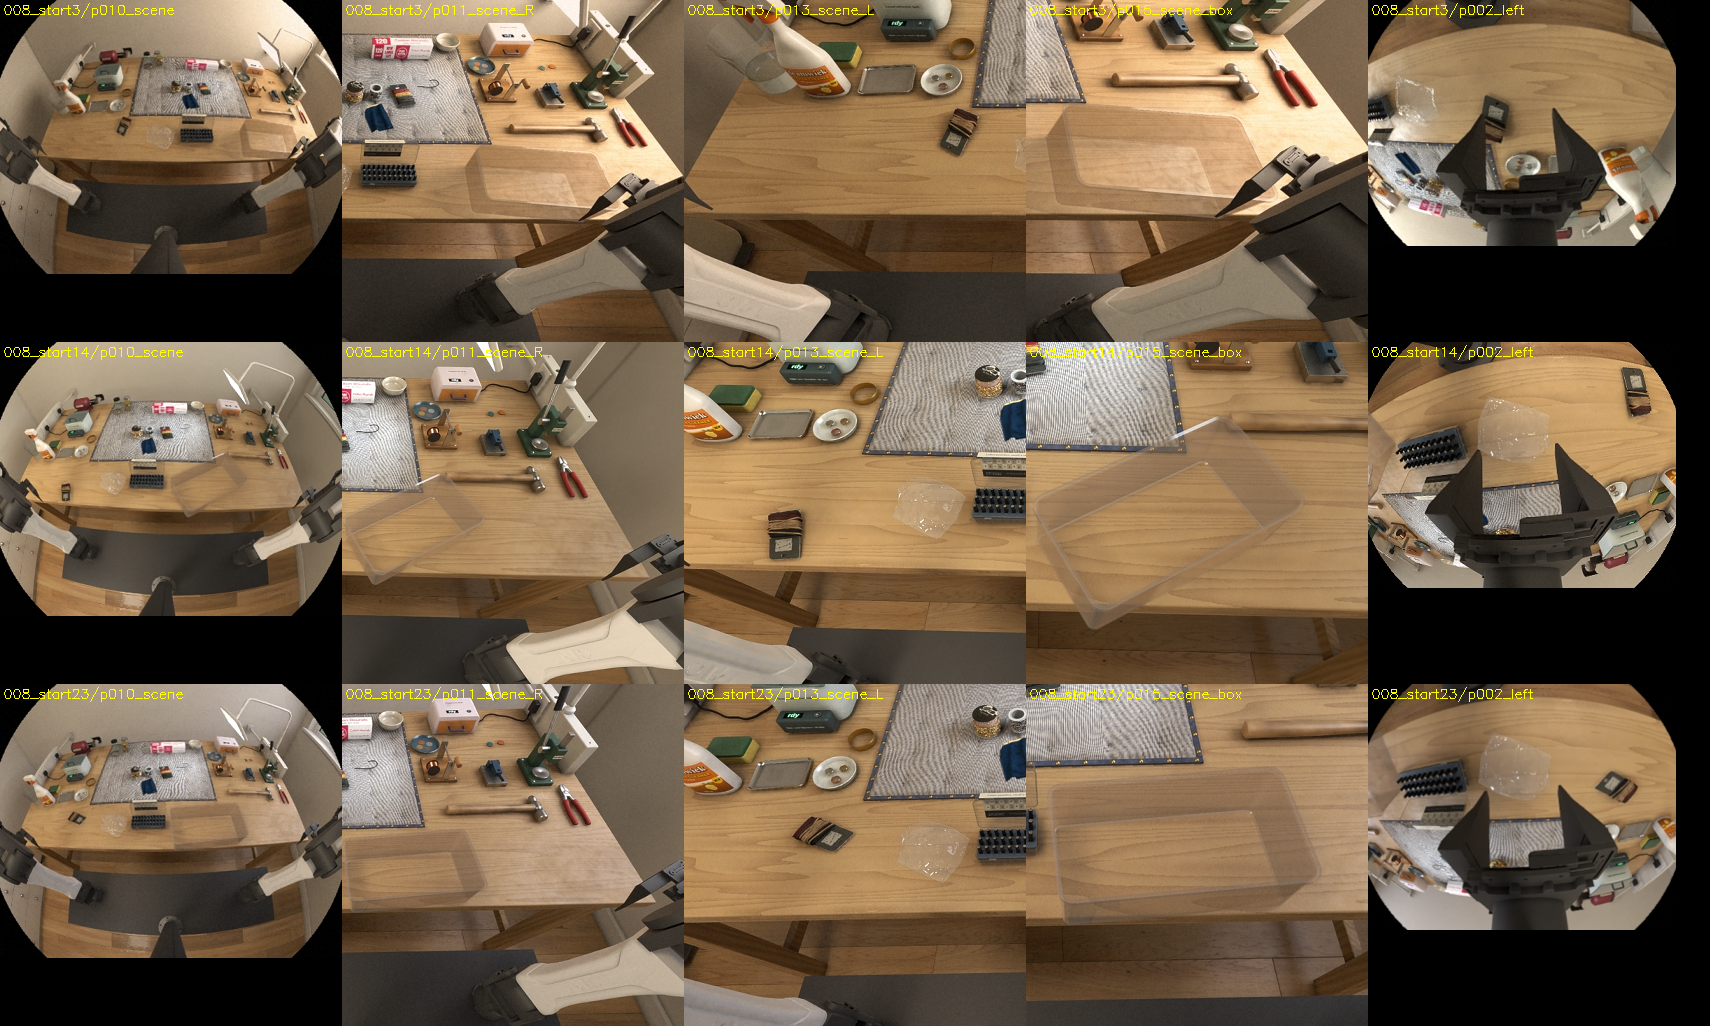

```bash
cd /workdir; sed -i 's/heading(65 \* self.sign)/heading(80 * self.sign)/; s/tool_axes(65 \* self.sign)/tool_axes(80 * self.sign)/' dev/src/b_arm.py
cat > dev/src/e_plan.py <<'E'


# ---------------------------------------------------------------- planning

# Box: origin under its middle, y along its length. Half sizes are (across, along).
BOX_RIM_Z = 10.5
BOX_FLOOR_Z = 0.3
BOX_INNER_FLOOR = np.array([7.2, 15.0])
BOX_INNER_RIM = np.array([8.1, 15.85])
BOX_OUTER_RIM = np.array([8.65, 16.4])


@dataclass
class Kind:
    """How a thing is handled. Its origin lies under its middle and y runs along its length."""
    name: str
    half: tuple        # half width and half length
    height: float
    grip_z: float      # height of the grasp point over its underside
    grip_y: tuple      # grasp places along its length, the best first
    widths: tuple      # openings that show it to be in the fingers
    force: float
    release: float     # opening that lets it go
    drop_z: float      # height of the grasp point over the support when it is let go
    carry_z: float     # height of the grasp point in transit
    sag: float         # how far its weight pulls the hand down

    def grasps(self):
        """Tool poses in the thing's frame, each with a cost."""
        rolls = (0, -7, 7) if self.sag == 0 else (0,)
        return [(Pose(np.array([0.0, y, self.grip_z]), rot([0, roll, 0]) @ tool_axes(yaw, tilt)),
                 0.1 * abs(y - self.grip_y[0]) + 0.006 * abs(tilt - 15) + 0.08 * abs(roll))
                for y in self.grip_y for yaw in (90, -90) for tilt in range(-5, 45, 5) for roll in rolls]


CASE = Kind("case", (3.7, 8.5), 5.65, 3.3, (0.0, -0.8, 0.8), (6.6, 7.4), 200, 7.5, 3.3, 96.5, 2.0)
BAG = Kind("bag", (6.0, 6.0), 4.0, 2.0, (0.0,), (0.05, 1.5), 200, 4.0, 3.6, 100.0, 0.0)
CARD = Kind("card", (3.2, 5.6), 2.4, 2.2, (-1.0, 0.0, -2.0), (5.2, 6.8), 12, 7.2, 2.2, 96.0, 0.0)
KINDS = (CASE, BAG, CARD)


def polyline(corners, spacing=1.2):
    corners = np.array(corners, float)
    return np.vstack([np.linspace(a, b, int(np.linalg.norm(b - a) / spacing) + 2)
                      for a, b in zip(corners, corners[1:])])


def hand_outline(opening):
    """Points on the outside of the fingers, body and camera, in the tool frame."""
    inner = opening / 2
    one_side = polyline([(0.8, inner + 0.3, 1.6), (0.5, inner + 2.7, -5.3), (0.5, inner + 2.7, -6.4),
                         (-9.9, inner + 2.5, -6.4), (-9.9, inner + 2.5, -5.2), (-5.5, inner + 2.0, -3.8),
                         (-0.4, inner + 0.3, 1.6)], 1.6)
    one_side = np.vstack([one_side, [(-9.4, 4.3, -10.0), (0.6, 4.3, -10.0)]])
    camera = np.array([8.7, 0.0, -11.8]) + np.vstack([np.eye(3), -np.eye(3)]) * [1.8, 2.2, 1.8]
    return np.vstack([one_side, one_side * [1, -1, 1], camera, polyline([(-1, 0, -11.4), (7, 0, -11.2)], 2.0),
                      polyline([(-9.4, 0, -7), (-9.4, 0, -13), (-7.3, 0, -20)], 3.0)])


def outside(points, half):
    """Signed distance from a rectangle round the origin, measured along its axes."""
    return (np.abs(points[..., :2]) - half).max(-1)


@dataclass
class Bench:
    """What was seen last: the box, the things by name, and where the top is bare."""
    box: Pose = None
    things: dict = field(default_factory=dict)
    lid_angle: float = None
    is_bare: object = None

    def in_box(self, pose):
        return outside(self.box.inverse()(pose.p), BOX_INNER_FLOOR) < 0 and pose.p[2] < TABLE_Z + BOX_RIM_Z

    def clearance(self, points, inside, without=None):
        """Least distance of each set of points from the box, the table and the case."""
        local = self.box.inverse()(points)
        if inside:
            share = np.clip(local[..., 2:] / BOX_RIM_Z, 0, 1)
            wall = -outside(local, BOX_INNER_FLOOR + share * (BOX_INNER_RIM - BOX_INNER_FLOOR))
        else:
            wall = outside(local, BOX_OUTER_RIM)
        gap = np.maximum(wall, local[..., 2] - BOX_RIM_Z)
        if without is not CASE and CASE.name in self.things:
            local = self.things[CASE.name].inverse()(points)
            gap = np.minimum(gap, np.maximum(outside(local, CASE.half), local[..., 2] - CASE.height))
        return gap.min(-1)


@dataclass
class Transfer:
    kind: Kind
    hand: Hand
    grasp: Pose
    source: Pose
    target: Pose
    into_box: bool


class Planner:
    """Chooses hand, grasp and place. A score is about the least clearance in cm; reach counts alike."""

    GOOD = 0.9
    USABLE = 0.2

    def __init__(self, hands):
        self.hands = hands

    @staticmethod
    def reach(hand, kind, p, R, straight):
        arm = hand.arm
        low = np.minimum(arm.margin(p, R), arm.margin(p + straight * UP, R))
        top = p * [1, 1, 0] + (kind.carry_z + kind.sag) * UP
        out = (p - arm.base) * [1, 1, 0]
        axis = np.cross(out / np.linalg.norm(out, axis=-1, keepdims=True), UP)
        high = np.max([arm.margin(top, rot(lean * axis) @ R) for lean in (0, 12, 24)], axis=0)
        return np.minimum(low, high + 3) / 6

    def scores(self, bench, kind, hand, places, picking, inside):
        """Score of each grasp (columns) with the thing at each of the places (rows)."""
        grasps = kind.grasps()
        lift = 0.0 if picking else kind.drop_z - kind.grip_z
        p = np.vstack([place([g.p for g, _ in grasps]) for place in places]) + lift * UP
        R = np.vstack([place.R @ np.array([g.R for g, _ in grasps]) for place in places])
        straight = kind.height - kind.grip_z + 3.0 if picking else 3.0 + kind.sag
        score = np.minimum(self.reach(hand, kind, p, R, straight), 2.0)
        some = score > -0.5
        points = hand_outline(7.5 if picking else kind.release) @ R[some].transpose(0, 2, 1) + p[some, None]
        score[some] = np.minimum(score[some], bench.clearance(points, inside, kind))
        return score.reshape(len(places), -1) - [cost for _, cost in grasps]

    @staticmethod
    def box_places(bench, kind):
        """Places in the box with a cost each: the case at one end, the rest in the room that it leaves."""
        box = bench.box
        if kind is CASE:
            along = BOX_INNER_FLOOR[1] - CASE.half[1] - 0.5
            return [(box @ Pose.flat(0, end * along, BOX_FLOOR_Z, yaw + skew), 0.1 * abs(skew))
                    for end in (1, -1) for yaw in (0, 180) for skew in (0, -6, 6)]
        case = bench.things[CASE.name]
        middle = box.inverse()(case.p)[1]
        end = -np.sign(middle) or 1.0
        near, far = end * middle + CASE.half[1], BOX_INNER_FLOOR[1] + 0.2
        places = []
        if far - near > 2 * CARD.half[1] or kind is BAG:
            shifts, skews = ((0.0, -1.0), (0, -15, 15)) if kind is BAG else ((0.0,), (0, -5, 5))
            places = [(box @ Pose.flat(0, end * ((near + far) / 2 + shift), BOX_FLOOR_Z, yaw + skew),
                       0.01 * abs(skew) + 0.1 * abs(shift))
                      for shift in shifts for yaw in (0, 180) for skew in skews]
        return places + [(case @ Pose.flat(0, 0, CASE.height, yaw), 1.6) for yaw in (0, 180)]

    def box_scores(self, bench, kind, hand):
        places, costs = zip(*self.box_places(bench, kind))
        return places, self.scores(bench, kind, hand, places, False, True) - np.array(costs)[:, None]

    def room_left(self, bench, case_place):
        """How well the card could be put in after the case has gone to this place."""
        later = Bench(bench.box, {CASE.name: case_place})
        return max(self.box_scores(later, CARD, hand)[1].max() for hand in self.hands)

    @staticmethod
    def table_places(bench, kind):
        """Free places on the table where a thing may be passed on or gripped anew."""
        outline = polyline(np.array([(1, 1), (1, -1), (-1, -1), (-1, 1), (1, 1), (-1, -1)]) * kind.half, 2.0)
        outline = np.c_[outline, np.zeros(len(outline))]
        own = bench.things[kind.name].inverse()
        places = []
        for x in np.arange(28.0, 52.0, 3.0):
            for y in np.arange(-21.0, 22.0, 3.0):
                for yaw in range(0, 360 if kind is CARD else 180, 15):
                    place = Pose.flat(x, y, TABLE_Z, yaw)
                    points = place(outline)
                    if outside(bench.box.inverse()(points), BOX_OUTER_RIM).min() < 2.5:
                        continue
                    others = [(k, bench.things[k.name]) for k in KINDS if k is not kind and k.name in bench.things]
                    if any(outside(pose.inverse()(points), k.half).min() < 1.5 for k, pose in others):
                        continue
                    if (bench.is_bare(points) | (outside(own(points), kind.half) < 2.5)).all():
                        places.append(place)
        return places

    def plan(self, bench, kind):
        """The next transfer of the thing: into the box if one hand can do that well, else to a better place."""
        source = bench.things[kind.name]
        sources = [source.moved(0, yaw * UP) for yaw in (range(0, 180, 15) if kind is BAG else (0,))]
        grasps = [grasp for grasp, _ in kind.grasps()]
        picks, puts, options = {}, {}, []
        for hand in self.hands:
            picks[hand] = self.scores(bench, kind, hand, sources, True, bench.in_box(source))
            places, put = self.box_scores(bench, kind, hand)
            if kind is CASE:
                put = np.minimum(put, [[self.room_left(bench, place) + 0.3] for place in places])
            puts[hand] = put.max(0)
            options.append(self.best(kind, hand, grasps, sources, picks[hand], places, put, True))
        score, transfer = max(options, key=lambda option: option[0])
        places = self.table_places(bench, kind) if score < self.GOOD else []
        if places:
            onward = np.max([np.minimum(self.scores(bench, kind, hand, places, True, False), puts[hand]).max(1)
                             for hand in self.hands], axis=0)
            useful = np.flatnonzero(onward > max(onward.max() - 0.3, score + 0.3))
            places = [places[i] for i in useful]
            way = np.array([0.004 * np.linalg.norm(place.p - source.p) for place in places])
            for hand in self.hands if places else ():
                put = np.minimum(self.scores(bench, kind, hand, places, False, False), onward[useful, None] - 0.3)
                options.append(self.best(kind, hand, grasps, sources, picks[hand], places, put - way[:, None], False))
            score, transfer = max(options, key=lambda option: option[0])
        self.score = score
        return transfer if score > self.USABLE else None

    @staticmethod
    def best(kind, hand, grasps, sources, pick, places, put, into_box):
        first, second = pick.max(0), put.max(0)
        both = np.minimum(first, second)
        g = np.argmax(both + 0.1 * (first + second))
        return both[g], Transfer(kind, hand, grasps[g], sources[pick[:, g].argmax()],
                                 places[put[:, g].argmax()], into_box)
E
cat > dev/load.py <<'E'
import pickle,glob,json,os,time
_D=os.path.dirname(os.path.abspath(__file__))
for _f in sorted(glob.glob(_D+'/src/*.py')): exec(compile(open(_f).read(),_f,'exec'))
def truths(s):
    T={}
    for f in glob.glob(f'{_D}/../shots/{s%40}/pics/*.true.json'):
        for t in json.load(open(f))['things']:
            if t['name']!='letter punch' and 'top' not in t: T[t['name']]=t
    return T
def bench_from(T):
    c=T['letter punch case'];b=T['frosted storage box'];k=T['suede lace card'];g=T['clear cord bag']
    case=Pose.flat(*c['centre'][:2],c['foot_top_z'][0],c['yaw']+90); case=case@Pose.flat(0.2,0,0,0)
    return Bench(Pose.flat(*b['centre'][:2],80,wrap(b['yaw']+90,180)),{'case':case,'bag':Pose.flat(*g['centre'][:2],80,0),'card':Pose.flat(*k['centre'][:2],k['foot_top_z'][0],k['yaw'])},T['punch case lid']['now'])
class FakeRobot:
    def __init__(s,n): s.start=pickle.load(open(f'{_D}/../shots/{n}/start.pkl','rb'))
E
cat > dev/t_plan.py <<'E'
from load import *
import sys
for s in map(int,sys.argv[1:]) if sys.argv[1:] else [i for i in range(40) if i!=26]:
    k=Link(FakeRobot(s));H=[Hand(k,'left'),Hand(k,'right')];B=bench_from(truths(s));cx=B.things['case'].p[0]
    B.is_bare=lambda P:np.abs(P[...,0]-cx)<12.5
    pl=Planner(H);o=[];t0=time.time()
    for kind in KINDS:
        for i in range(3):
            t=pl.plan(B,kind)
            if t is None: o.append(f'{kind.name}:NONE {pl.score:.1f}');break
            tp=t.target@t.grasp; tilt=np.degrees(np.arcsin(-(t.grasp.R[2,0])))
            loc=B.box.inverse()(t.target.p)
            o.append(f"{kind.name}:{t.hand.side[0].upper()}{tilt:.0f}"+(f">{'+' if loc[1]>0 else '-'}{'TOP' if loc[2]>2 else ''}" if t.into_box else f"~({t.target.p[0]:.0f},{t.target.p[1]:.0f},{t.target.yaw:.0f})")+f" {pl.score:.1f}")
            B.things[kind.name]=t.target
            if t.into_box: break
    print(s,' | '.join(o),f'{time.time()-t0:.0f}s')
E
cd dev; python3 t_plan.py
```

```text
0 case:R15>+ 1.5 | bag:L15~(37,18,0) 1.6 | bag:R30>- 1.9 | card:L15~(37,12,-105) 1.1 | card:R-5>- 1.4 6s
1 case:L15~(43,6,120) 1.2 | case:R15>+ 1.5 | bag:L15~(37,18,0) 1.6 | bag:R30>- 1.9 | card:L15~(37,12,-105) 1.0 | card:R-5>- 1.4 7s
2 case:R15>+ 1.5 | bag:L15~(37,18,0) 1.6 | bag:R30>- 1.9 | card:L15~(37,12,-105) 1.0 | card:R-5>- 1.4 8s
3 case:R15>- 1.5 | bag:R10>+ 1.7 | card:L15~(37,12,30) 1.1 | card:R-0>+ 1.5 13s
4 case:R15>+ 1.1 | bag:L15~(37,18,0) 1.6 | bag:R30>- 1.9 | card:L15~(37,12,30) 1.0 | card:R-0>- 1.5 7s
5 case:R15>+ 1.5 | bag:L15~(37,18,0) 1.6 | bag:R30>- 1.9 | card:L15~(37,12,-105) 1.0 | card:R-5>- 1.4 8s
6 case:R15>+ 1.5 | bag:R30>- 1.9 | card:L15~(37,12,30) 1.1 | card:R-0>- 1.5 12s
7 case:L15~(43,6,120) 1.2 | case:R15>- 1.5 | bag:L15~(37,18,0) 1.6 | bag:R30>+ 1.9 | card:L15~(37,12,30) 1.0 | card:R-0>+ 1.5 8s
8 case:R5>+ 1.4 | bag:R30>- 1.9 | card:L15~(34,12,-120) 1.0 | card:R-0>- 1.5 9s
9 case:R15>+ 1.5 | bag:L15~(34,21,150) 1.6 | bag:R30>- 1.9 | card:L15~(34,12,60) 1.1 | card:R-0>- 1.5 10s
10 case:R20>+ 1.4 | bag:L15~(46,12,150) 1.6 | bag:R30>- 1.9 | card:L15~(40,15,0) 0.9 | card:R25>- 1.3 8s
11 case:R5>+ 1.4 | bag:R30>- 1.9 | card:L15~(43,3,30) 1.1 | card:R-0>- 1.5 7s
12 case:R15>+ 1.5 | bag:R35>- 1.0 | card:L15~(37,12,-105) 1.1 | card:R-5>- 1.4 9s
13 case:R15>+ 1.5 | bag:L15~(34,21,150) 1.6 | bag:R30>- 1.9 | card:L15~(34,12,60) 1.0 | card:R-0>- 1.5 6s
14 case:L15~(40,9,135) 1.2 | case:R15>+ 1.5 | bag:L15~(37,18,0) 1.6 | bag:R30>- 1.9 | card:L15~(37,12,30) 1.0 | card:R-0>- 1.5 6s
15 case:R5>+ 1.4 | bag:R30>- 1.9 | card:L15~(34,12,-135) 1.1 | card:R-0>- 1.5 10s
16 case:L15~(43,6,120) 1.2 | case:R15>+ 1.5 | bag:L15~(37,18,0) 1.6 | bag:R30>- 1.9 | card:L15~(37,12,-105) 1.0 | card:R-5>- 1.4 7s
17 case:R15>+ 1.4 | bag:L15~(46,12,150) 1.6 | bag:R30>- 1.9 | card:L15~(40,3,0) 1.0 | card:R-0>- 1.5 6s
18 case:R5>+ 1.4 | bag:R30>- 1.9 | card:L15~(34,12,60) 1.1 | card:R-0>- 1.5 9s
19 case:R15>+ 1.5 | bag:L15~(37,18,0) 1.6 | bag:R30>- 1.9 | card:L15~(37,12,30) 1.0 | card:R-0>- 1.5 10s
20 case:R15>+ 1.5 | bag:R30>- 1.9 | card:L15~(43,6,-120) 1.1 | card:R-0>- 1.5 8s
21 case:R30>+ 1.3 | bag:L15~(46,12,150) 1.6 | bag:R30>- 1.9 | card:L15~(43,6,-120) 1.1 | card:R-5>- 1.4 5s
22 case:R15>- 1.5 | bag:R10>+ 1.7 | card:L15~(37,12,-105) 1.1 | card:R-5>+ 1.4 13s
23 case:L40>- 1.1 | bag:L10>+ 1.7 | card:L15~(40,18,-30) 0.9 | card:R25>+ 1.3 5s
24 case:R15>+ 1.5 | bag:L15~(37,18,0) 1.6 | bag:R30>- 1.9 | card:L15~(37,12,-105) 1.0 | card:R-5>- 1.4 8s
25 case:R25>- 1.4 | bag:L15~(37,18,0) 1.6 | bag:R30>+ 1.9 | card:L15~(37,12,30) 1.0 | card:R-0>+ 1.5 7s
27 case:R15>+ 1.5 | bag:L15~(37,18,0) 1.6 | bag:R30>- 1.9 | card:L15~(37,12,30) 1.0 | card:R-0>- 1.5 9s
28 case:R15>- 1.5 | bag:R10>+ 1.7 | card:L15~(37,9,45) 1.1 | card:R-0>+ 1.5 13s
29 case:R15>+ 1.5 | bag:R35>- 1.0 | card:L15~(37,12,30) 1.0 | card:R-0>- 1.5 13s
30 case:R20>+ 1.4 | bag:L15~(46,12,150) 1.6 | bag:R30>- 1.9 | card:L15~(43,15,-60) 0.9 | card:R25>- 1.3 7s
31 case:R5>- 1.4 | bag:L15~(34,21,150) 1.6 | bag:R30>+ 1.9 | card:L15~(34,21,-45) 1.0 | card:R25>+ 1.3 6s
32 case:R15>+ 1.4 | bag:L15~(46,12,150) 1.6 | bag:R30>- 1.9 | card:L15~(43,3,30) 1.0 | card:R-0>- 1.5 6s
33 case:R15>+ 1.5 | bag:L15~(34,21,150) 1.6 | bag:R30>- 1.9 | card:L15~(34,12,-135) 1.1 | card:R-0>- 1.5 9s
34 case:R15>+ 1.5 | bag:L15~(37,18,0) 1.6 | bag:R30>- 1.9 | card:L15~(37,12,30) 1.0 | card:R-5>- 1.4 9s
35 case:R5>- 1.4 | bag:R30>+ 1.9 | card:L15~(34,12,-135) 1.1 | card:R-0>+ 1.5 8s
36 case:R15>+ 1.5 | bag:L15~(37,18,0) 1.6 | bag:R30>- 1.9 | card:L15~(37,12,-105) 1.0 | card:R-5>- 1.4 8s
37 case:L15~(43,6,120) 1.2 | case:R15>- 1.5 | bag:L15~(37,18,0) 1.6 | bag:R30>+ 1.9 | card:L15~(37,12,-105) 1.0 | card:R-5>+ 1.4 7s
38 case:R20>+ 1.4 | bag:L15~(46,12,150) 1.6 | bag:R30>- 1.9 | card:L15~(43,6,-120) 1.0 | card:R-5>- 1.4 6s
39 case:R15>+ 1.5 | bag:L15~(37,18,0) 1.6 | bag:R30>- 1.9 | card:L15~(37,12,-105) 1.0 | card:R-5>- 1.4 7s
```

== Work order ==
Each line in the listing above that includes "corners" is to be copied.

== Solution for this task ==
def polyline(corners, spacing=1.2):
    corners = np.array(corners, float)
                      for a, b in zip(corners, corners[1:])])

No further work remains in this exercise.